17. Projekt WIZJA

1.2K 44 2
                                    

Steve podbiegł do bruneta chcąc go przewrócić, lecz ten odwrócił się i uderzył metalową ręką w tarczę. Obaj przez chwilę siłowali się, jednak po chwili Zimowy, złapał tarczę kapitana, odciągając ją na bok i kopną Steve'a w brzuch. Blondyn odleciał kawałek do tyłu lądując na asfalcie. Zimowy zaczął strzelać, do Steve'a, gdy ten obronił się tarczą, brunet odrzucił pistolet na bok i zeskoczył z samochodu, wyjmując mały karabin. Steve podbiegł i schował się za samochodem. Gdy brunet przeładowywał broń, Kapitan skoczył na niego wytrącając mu broń z ręki. Po chwili zaczęli walkę wręcz. Zimowy, zabrał Kapitanowi tarczę, mając nad nim chwilową przewagę. Gdy Steve ruszył na niego, ten rzucił tarczą, która wbiła się w samochód. Brunet wyciągnął nóż i zaatakował Rogersa. Steve bronił się przed każdym zadanym ciosem, czasem sam atakując. Gdy udało mu się rozbroić bruneta, zaatakował go, posyłając go na jeden z samochodów. Po chwili walki Steve został podniesiony za szyje bionicznym ramieniem i rzucony do tyłu. Mimo to szybko się podniósł i kontynuował walkę. Kolejny nóż, kolejne ataki i obrona. Steve'owi udało się zdobyć tarcze i walczył dalej. Po chwili udało mu się, odrzucić Zimowego, przy okazji zrzucając jego maskę. Brunet przeturlał się kawałek, po czym wstał ukazując swoją twarz.
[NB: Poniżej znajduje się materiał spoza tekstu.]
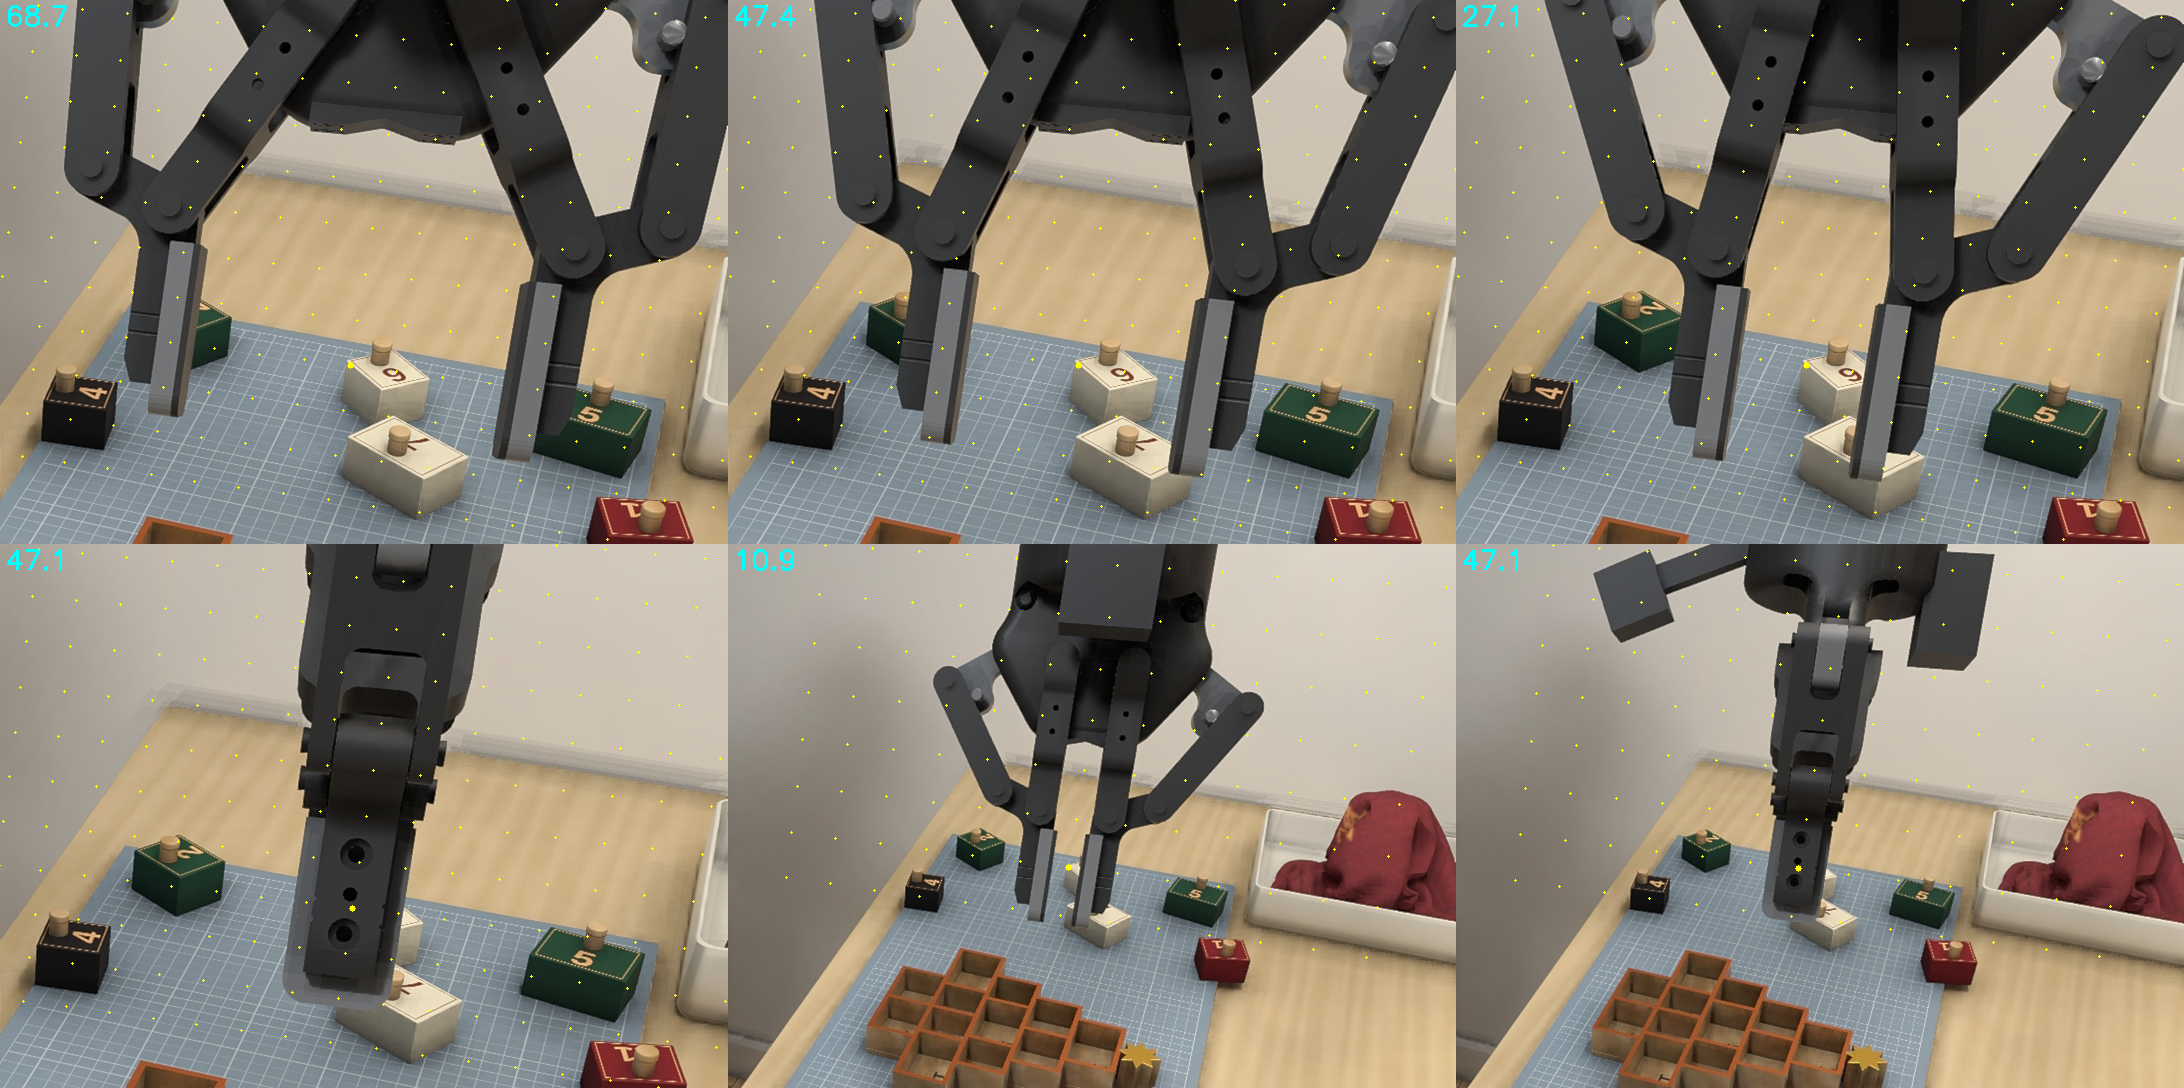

- Bucky? - spytał zszokowany Steve.

- Kim do cholery jest Bucky? - Spytał groźnie ruszając na blondyna. W tym momencie nadleciał Falcon, przewracając Bucky'ego. Brunet podniósł się szybko, strzelając do Kapitana, jednak nie trafił, a mi udało się w końcu zdobyć, porzuconą przez niego broń i podpierając się o samochód wystrzeliłam w stronę bruneta pocisk. Brunet zrobił unik, ale po wybuch nie było go już widać. Nagle na miejsce zdarzenia nadjechało kilka czarnych furgonetek. Agenci opuścili samochody i otoczyli nas celując do nas z karabinów. Puściłam trzymaną przeze mnie broń i oparłam się o samochód. Agenci podeszli do mnie i skuli moje ręce kajdankami, ciągnąc mnie do samochodu. Usiadłam na tylnym siedzeniu opierając głowę o ścianę samochodu. Na przeciwko mnie posadzili Sama, a obok mnie Steve'a.

- To był on – odezwał się po chwili Steve, patrząc nieprzytomnym wzrokiem na podłogę. - Patrzył mi w oczy, ale mnie nie poznał.

- Stary daj spokój, minęło siedemdziesiąt lat – powiedział Sam.

- Zola. Odział Bucky'ego dostał się do niewoli robili na nim eksperymenty. Jakoś odratował Bucky'ego po upadku. Jakoś go znalazł i...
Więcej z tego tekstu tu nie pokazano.